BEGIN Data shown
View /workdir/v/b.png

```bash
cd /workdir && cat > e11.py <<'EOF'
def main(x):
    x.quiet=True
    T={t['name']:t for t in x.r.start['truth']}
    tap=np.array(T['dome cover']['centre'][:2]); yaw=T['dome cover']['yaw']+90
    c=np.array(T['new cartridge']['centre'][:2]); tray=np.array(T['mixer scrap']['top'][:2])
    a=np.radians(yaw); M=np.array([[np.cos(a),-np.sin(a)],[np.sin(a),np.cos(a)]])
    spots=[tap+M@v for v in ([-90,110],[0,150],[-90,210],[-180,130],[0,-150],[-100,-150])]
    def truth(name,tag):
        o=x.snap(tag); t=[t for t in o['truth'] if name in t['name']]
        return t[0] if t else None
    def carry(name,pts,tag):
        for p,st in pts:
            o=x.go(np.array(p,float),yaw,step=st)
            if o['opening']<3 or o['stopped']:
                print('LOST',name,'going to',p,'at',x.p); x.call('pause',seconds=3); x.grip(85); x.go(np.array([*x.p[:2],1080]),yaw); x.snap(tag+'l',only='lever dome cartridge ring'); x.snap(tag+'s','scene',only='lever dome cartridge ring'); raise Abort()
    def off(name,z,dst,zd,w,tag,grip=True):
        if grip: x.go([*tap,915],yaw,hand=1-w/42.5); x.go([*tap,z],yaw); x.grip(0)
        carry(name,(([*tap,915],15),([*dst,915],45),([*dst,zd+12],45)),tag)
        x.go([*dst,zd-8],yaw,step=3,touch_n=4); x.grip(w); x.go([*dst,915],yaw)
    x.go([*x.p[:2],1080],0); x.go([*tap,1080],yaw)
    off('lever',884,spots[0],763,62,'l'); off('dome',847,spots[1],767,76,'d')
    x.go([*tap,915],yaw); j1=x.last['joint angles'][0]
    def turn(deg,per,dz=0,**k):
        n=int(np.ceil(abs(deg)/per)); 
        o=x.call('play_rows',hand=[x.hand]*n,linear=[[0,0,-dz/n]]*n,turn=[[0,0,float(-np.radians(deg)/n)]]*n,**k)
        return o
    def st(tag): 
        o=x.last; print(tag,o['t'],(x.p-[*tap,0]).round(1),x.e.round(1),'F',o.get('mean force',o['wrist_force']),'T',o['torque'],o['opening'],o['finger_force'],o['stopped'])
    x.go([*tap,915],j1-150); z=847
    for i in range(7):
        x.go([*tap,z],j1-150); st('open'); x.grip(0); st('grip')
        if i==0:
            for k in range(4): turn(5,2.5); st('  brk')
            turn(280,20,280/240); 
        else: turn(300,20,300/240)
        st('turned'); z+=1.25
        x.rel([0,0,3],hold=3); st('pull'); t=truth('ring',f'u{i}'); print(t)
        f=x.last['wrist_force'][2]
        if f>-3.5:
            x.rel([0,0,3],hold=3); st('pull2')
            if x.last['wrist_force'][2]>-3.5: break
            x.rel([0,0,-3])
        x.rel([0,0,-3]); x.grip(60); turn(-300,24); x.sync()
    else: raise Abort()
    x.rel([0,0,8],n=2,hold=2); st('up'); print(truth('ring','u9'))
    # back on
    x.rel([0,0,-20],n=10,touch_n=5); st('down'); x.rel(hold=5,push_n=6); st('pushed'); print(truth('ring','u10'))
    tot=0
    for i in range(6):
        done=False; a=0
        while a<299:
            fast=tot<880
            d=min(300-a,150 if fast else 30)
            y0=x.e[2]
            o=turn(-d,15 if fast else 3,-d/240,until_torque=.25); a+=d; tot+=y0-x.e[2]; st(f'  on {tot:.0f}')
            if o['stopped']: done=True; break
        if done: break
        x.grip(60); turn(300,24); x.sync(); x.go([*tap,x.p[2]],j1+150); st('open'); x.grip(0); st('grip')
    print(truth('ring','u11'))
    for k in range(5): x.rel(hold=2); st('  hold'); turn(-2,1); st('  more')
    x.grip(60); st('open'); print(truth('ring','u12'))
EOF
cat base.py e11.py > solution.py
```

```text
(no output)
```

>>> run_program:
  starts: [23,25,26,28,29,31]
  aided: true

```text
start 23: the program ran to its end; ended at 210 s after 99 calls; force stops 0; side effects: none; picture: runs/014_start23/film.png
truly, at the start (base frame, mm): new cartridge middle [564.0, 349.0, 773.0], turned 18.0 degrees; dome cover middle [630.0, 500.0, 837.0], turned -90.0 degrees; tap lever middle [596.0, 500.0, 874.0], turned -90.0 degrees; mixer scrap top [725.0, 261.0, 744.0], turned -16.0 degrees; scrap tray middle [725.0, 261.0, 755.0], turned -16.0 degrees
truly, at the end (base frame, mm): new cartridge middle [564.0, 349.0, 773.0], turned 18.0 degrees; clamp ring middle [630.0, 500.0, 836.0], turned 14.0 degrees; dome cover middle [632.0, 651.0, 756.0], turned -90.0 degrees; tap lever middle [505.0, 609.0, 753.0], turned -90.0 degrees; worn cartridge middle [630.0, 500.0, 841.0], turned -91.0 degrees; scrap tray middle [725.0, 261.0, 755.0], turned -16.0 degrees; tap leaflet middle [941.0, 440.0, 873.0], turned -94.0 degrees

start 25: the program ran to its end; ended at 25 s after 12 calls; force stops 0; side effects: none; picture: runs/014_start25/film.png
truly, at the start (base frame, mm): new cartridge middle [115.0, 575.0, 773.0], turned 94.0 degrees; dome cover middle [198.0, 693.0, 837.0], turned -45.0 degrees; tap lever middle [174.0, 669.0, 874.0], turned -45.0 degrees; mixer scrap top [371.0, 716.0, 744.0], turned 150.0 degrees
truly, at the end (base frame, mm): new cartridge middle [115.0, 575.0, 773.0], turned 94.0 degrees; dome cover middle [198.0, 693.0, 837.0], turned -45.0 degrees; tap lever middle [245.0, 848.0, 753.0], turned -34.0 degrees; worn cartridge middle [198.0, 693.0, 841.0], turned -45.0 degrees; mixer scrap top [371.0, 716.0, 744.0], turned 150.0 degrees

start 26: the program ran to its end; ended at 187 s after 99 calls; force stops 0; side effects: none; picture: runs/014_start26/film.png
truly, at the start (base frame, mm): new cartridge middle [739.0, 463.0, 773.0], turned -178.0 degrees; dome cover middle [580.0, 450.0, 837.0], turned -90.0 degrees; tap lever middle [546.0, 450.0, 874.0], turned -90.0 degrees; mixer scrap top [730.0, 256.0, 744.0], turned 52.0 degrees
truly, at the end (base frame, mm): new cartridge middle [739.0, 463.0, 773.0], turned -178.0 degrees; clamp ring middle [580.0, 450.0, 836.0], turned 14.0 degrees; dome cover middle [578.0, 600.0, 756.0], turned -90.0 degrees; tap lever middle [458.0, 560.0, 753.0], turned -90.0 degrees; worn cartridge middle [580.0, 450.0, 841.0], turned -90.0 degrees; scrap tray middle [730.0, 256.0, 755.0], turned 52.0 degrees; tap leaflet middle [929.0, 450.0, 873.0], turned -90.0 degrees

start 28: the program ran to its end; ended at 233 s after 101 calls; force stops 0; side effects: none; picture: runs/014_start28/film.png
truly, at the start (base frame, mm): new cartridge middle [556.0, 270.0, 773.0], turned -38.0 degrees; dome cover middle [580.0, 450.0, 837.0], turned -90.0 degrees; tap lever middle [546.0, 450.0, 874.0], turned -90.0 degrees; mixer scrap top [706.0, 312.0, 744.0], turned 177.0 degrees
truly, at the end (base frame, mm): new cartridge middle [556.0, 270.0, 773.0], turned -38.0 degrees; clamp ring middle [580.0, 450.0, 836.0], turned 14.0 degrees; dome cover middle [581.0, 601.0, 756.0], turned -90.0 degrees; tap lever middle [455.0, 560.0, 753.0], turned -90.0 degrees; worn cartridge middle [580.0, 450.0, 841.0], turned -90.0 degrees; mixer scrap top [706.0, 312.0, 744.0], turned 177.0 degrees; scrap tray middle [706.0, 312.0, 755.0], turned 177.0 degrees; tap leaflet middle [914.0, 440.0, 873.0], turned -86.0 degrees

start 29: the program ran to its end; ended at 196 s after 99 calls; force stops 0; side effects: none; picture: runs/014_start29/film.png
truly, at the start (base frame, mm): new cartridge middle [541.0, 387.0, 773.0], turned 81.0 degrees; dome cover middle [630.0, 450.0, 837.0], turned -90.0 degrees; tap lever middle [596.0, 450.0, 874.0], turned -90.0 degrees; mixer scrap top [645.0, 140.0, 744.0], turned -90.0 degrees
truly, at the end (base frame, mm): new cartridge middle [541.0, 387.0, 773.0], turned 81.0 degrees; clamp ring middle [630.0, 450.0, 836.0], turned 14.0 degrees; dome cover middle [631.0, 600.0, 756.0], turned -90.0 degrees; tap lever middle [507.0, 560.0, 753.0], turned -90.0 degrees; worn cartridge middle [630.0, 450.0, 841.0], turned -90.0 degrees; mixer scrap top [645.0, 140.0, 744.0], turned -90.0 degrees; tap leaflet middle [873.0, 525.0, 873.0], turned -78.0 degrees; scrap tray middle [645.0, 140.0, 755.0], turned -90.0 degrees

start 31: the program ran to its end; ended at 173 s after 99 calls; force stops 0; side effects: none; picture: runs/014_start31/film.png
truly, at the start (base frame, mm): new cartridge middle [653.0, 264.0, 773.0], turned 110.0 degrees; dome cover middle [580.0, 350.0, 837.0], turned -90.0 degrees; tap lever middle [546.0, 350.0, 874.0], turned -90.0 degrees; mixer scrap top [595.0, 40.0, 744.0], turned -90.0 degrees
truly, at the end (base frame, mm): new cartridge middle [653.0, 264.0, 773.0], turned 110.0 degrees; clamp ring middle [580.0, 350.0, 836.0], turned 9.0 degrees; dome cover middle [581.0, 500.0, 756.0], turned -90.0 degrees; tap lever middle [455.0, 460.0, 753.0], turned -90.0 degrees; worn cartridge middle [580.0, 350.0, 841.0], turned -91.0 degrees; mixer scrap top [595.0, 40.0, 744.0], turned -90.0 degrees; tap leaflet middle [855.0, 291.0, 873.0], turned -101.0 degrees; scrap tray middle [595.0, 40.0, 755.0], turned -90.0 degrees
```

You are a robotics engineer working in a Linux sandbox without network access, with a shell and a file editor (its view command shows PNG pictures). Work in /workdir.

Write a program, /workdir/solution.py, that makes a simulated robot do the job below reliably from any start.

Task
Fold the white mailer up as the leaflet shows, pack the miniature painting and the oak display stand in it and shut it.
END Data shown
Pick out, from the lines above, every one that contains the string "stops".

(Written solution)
start 23: the program ran to its end; ended at 210 s after 99 calls; force stops 0; side effects: none; picture: runs/014_start23/film.png
start 25: the program ran to its end; ended at 25 s after 12 calls; force stops 0; side effects: none; picture: runs/014_start25/film.png
start 26: the program ran to its end; ended at 187 s after 99 calls; force stops 0; side effects: none; picture: runs/014_start26/film.png
start 28: the program ran to its end; ended at 233 s after 101 calls; force stops 0; side effects: none; picture: runs/014_start28/film.png
start 29: the program ran to its end; ended at 196 s after 99 calls; force stops 0; side effects: none; picture: runs/014_start29/film.png
start 31: the program ran to its end; ended at 173 s after 99 calls; force stops 0; side effects: none; picture: runs/014_start31/film.png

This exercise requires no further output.